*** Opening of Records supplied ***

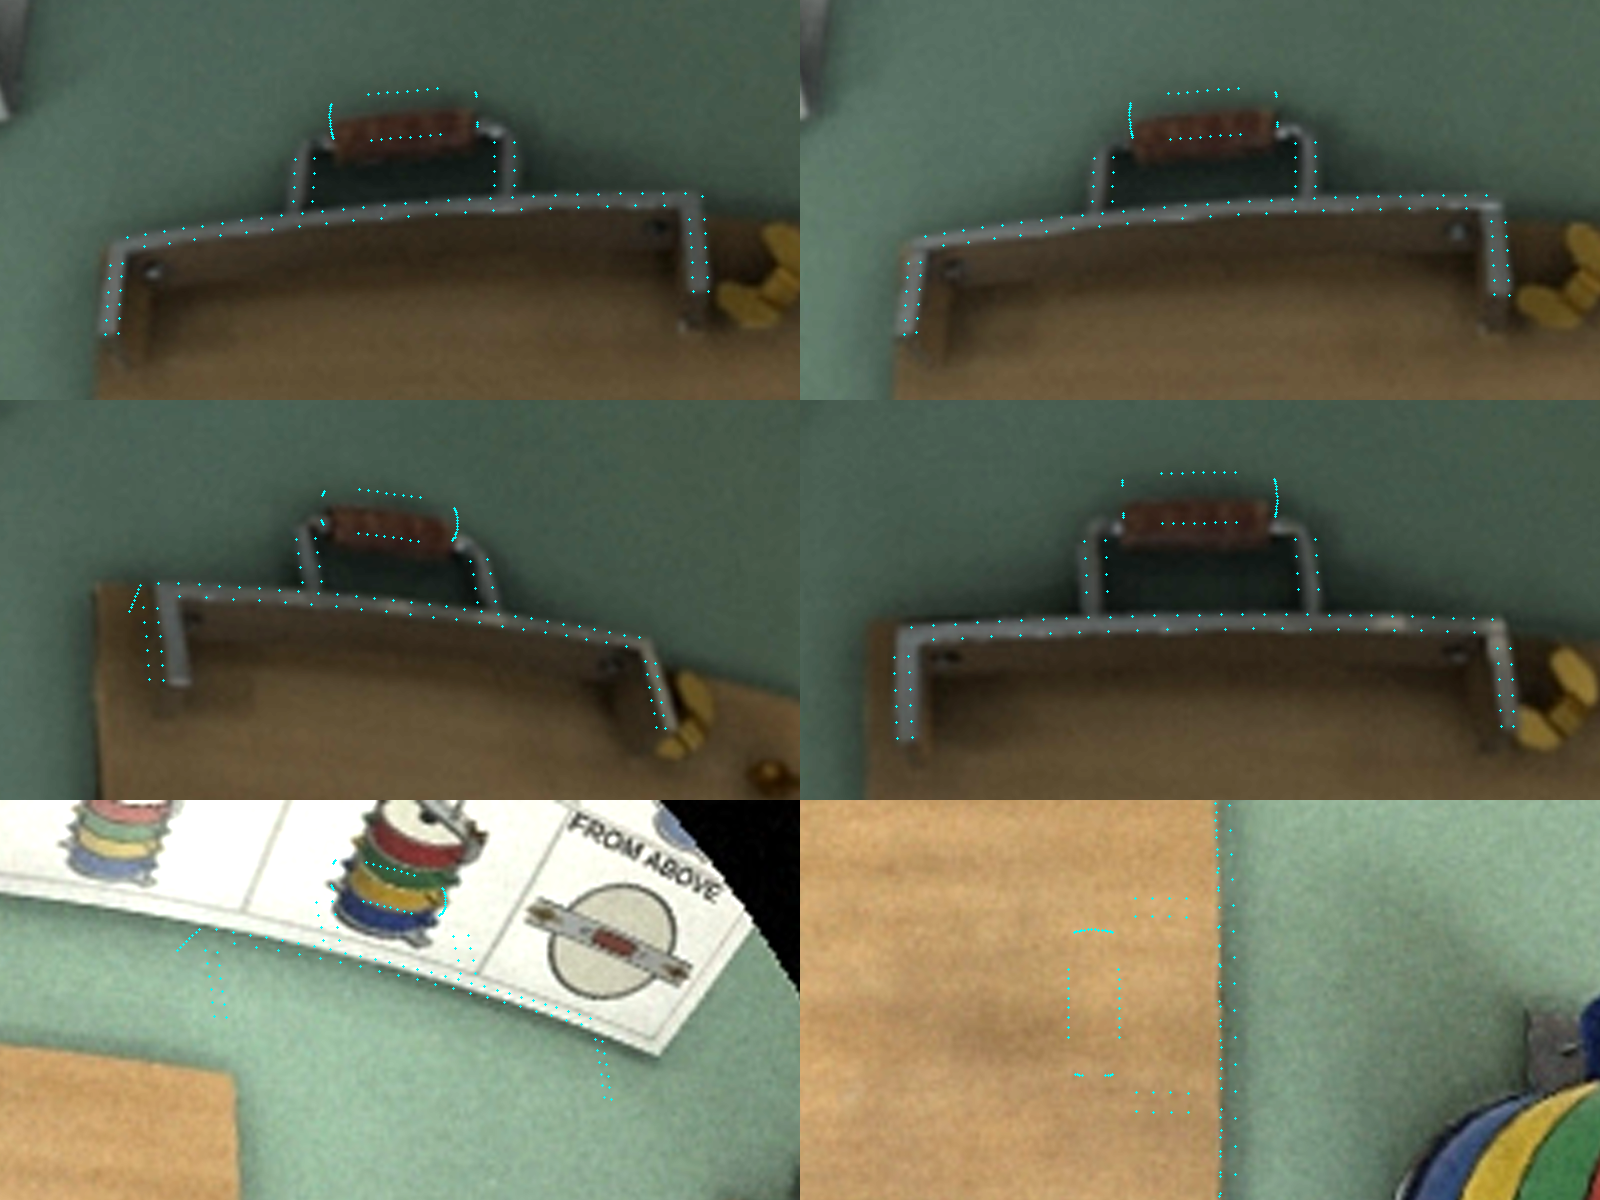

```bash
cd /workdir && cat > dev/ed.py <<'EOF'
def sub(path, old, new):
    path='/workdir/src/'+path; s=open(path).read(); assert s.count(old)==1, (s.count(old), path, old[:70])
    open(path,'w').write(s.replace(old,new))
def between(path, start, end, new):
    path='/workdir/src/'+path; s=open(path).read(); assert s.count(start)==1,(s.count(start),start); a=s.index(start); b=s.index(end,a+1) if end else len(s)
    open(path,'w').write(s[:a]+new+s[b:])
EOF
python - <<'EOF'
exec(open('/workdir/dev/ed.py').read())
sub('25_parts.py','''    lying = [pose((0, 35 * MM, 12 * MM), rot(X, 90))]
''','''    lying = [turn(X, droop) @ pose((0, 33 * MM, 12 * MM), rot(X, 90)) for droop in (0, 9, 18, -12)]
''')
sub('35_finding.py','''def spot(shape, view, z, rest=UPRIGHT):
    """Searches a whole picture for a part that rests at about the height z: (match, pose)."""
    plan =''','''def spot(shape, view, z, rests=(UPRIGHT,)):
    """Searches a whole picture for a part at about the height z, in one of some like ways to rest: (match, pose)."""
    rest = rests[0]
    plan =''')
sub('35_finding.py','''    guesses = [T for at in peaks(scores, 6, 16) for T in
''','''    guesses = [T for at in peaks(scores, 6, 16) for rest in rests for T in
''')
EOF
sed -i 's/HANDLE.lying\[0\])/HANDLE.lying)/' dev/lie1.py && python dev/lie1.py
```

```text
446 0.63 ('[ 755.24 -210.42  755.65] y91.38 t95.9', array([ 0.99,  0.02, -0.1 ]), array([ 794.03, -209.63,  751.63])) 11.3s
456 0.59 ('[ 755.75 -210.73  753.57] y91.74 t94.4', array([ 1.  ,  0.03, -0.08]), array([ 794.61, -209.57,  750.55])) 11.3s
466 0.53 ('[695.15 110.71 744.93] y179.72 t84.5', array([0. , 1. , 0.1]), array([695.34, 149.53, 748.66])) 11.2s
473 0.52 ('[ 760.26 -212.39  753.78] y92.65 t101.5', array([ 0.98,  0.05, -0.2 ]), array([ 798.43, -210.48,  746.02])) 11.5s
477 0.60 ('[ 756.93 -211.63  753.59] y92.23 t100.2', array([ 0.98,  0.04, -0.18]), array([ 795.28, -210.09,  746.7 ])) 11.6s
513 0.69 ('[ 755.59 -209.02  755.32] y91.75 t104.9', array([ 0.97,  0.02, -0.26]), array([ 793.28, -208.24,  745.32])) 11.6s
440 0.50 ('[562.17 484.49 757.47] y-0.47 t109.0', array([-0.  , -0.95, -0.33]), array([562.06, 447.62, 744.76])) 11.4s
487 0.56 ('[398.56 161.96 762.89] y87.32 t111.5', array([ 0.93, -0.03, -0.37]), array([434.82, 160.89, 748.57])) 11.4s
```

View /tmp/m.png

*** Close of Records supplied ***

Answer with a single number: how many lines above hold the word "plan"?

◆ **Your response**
2